We acknowledge several potential limitations in the current study. Potential data noises generated from different experimental approaches in large-scale publications may influence the performance of the current CoV-KGE models. The original data of GNBR contain the confidence values of the relations between entities. However, we ignored the weights so that we could directly apply the RotatE algorithm because we tried to obtain the prediction result in a cheap computing-cost way. In our future work, we will take these confidence values into account and try to design a knowledge-graph-embedding algorithm that can be used for a KG with weighted relationships. The lack of dose-dependent profiles and the biological perturbation of SARS-CoV-2 virus–host interactions may generate a coupled interplay between adverse and therapeutic effects. The integration of pharmacokinetics data from animal models and clinical trials into our CoV-KGE methodology could establish the causal mechanism and patient evidence through which predicted drugs would have high clinical benefits for COVID-19 patients without obvious adverse effects in a specific dosage.

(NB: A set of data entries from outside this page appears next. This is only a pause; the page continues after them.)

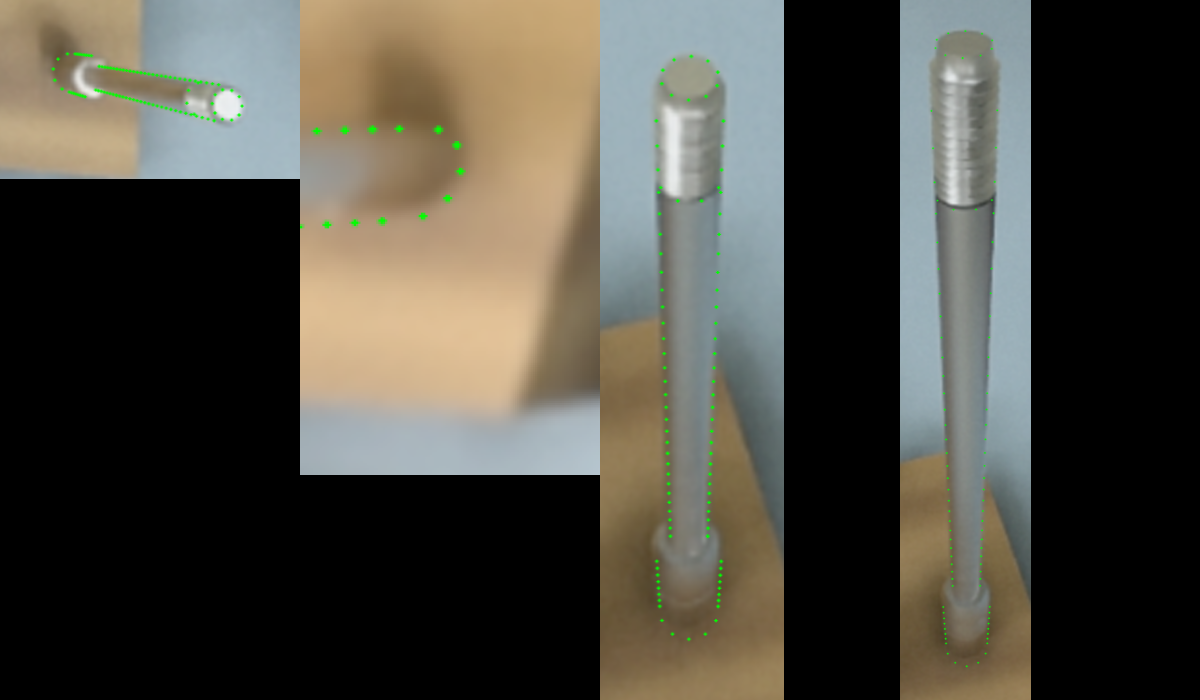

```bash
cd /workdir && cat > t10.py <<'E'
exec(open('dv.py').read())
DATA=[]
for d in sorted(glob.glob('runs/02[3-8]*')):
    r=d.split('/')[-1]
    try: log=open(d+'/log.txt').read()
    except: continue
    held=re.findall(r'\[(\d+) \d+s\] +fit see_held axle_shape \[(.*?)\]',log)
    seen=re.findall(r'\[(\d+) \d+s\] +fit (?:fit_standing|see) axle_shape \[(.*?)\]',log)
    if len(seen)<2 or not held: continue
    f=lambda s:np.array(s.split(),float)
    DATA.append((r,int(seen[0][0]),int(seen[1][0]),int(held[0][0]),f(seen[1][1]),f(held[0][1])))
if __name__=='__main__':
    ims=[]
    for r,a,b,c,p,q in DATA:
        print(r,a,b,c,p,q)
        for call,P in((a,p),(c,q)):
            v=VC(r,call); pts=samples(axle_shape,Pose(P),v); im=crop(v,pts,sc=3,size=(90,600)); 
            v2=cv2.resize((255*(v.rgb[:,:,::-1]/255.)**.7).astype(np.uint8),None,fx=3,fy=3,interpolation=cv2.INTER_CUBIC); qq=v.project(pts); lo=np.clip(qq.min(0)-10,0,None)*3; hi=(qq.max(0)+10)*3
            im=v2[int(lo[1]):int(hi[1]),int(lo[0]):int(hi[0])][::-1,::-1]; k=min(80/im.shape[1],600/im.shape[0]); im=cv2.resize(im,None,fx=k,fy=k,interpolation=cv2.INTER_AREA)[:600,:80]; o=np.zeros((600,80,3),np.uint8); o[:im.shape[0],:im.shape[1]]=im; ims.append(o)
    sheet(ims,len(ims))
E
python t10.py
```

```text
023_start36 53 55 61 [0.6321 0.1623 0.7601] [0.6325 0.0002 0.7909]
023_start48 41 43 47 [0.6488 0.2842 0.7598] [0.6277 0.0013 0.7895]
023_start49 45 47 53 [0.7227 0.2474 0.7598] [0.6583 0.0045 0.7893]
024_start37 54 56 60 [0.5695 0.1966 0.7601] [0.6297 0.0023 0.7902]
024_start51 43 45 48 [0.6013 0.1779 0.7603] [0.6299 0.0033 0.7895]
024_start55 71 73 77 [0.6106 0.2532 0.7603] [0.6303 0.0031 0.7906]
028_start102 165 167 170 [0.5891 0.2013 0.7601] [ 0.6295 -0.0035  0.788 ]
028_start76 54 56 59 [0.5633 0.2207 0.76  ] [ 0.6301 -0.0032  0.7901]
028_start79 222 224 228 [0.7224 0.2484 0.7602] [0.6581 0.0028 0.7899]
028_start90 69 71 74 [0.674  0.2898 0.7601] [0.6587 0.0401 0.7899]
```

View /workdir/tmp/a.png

In summary, we presented CoV-KGE, a powerful, integrated AI methodology that can be used to quickly identify drugs that can be repurposed for the potential treatment of COVID-19. Our approach can minimize the translational gap between preclinical testing results and clinical outcomes, which is a significant problem in the rapid development of efficient treatment strategies for the COVID-19 pandemic. From a translational perspective, if broadly applied, the network tools developed here could help develop effective treatment strategies for other emerging infectious diseases and other emerging complex diseases as well. However, all predicted drugs not used in clinical trials must be tested in randomized clinical trials before being used in COVID-19 patients.